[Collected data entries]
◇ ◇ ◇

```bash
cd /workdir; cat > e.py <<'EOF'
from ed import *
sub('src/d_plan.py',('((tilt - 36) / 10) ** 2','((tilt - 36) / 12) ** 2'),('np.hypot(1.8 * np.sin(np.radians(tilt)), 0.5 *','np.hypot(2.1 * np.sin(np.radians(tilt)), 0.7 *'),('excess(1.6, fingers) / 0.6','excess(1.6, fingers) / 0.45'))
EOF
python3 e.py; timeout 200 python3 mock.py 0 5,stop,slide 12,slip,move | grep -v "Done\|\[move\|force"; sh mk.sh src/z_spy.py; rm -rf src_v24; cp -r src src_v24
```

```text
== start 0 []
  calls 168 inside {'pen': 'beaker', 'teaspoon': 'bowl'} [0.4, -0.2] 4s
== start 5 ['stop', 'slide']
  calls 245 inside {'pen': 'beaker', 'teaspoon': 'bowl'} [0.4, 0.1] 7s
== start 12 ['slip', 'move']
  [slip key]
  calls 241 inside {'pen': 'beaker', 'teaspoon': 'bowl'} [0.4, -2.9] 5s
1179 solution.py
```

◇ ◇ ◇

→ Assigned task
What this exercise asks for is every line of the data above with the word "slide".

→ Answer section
python3 e.py; timeout 200 python3 mock.py 0 5,stop,slide 12,slip,move | grep -v "Done\|\[move\|force"; sh mk.sh src/z_spy.py; rm -rf src_v24; cp -r src src_v24
== start 5 ['stop', 'slide']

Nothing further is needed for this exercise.